Однажды к нам пришел Шпильников. Он был помощником директора завода по кадрам, сидел в просторном, большом кабинете, общался только с ответственными, руководящими работниками. Войдя в комнату, он улыбнулся ласковой и дружелюбной улыбкой. Сняв кепку, он сел во главе стола, где обыкновенно сидел отец, сказал матери громким голосом: «Здорово, хозяйка» и, хлопнув меня по плечу, заметил: «Гляди, хозяин, какой у тебя орел растет».

Мне все это показалось странным. У нас обычно малознакомые люди называли друг друга по имени и отчеству и на «вы». Однако я подумал, что, наверное, таков обычай у ответственных лиц. Вообще говоря, я был очень польщен визитом. До сих пор мне приходилось видеть Шпильникова только сидящим в президиуме или говорящим с трибуны, так что сейчас даже наша небольшая столовая показалась мне чем-то неуловимо похожей на зал заседаний.

— Вот, — сказал Шпильников, оглядывая нас всех добродушно и благожелательно, — пришел поглядеть, как живут наши кадровые, потомственные рабочие.

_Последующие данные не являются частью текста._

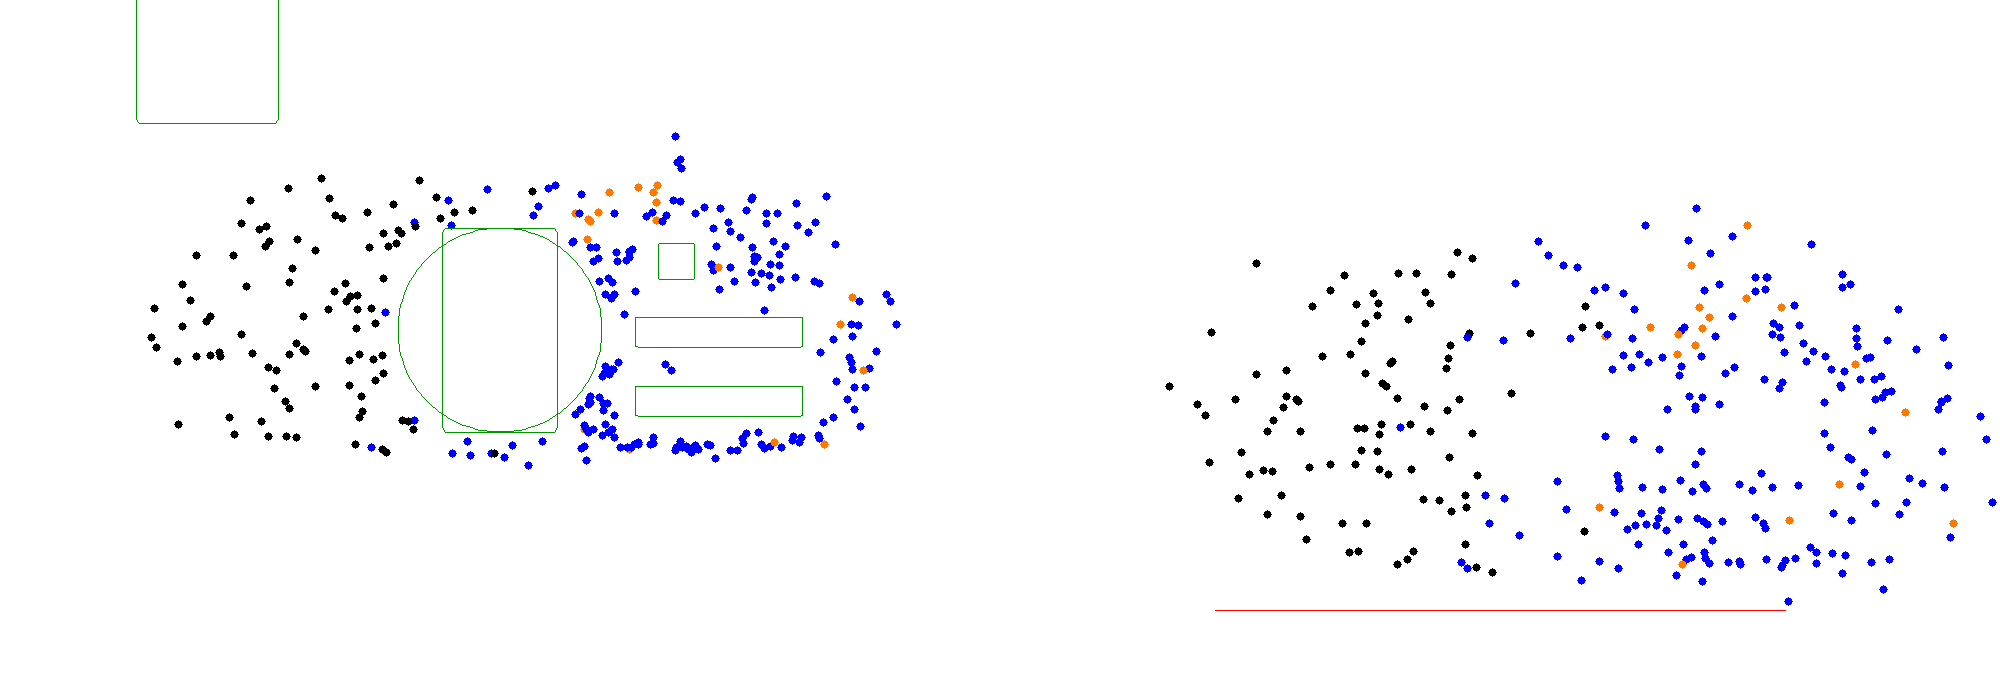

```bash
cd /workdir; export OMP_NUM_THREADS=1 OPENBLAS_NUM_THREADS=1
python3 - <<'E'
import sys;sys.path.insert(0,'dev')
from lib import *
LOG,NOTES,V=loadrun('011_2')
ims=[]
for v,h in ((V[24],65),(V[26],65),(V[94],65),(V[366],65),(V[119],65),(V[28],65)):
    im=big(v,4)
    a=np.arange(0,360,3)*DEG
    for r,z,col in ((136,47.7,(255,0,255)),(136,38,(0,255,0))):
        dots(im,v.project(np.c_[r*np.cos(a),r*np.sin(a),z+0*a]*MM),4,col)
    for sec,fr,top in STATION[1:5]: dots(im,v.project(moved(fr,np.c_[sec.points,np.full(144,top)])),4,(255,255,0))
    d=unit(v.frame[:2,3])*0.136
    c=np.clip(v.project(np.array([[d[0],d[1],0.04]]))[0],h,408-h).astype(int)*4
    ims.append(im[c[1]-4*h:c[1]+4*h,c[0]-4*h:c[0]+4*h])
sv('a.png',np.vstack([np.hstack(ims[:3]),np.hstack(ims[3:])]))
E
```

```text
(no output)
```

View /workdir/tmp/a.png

Дед сощурил глаза и сказал:

— Благодарим за внимание.

Отец и Николай сидели, выжидая, в немного неловких позах.

Шпильников продолжал сиять любезностью и благожелательством.

— Ну, товарищи, — сказал он, — давайте поговорим по душам. Расскажите мне прямо, по-нашему, по-рабочему, что вы думаете о войне, о положении на фронтах и об обязанностях тыла.

Дед посмотрел на отца, а отец на деда. В глазах отца было отчаяние. Он не понимал, что значит говорить по-рабочему. Дед успокаивающе поднял руку — ничего, мол, я все улажу, — погладил бородку и произнес задумчиво и не очень уверенно:

— Так ведь что ж, товарищ Шпильников, — думаем, конечно, по-нашему, по-простецки, что должны мы разбить врага.

Он сказал это задушевно, как будто открыл затаенную мысль, которую никому еще не открывал. В то же время легкая нотка неуверенности давала Шпильникову возможность проявить свою проницательность. Шпильников хитро на него взглянул и понимающе улыбнулся.

— А скажи-ка, товарищ Федичев, — сказал он, — не бывает ли у тебя в глубине души таких сомнений, что, мол, если отдали, скажем, Смоленск или Николаев, так не отдадут ли, чего доброго, и наш Старозаводск?

Несмотря на то, что вопрос этот был подсказан неуверенностью интонации самого деда, тот улыбнулся так, как улыбается очень умный человек, разгаданный еще более умным.

— Да ведь, бывает, и такое подумается, — сказал он смущенно.